Deadly bacteria may be evolving antibiotic resistance by mimicking human proteins, according to a new study by the Translational Genomics Research Institute (TGen).
This process of “molecular mimicry” may help explain why bacterial human pathogens, many of which were at one time easily treatable with antibiotics, have re-emerged in recent years as highly infectious public health threats, according to the study published May 26 in the journal Public Library of Science (PLoS) One.
“This mimicry allows the bacteria to evade its host’s defense responses, side-stepping our immune system,” said Dr. Mia Champion, an Assistant Professor in TGen’s Pathogen Genomics Division, and the study’s author.
Using genomic sequencing, the spelling out of billions of genetic instructions stored in DNA, the study identified several methyltransferase protein families that are very similar in otherwise very distantly related human bacterial pathogens. These proteins also were found in hosts such as humans, mouse and rat.

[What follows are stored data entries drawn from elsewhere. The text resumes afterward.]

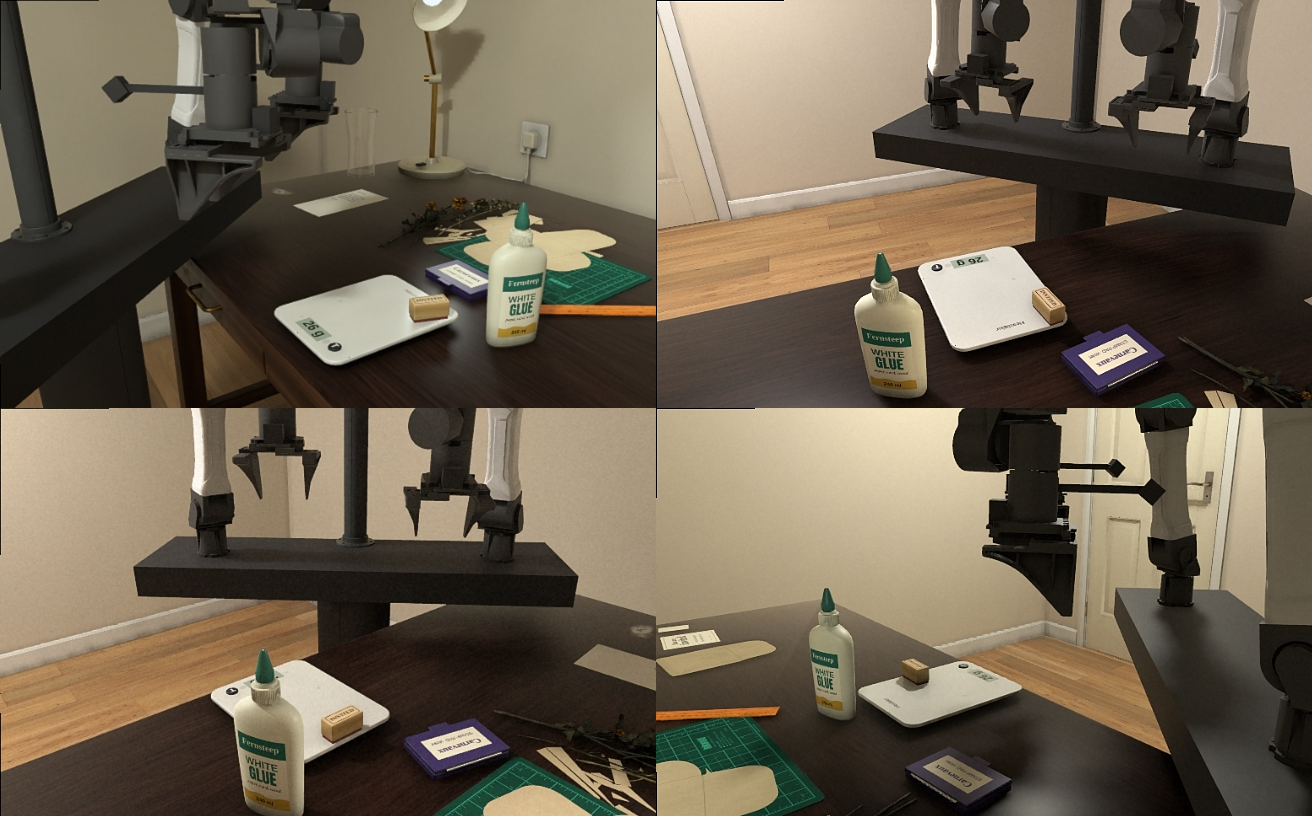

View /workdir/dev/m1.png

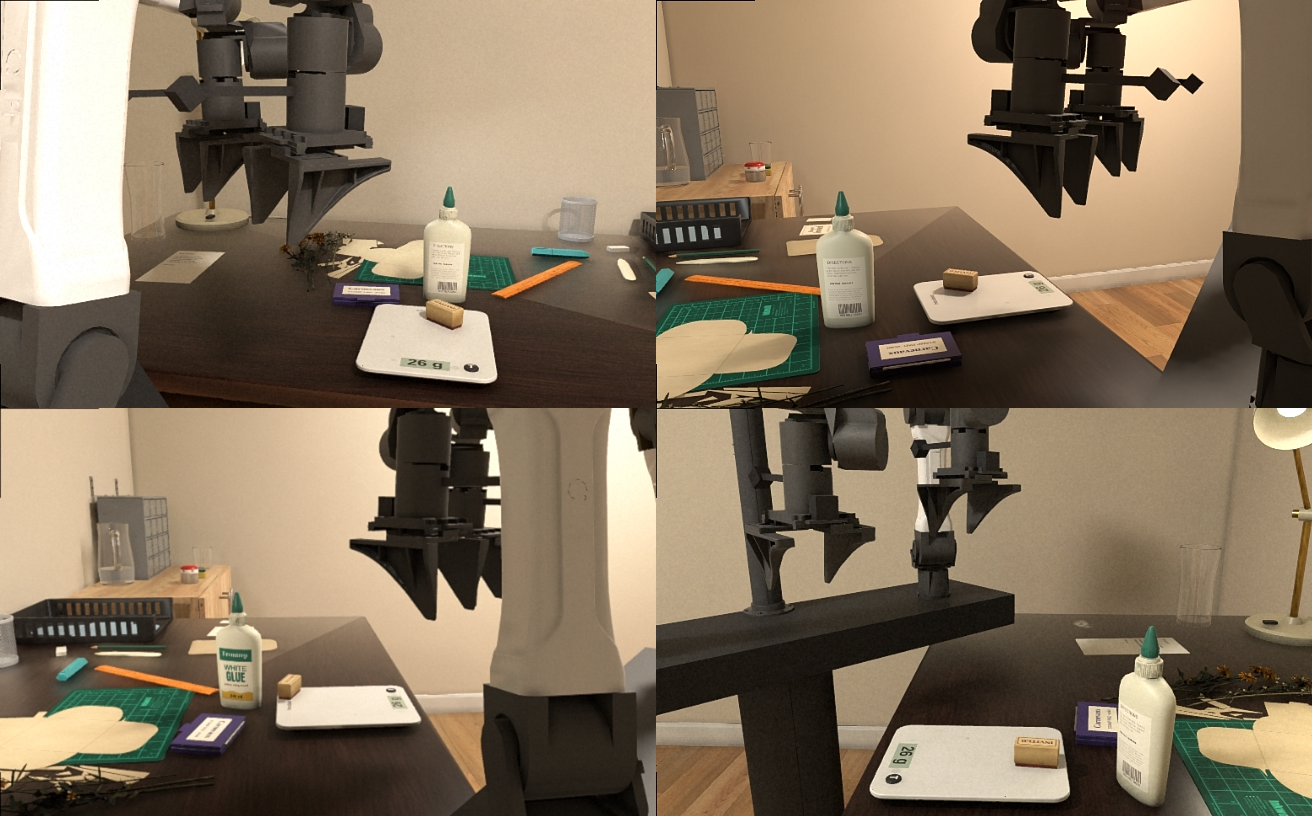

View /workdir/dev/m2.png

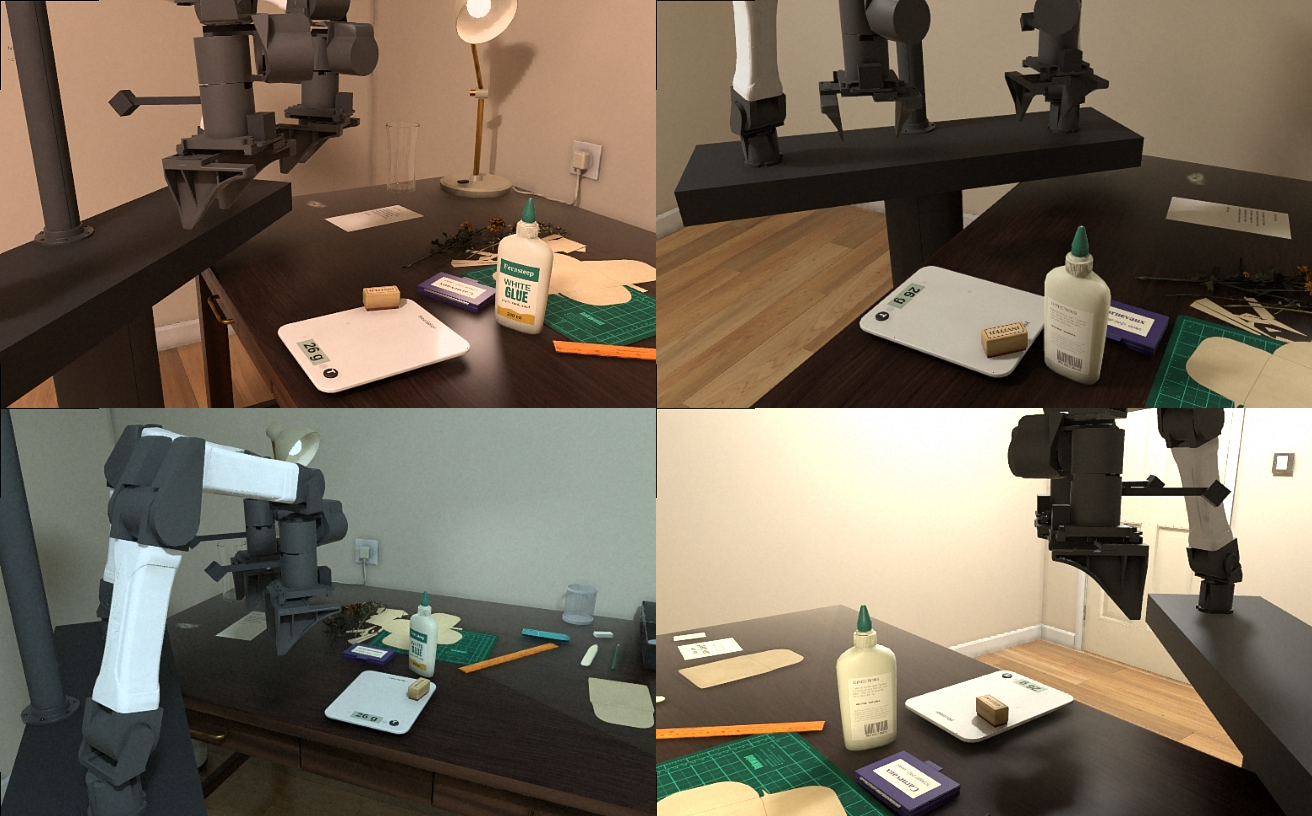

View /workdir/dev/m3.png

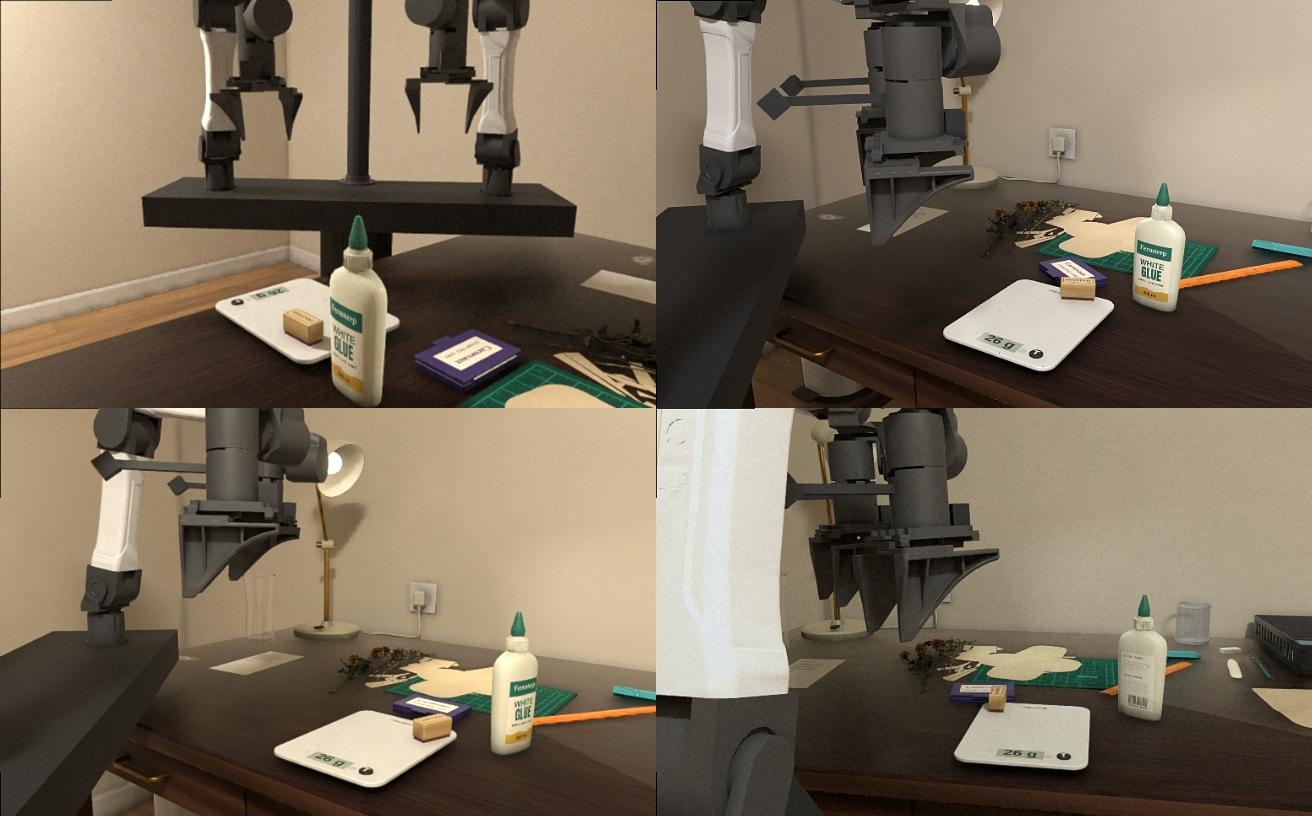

Researchers found methyltransferase in the pathogen Francisella tularensis subspecies tularensis, the most virulent form of Francisella. Just one cell can be lethal. Methyltransferase is a potential virulence factor in this pathogen, which causes Tularemia, an infection common in wild rodents, especially rabbits, that can be transmitted to humans though bites, touch, eating or drinking contaminated food or water, or even breathing in the bacteria. It is severely debilitating and even fatal, if not treated.
Similar methyltransferase proteins are found in other highly infectious bacteria, including the pathogen Mycobacterium tuberculosis that causes Tuberculosis, a disease that results in more than 1 million deaths annually. The study also identified distinct methyltransferase subtypes in human pathogens such as Coxiella, Legionella, and Pseudomonas.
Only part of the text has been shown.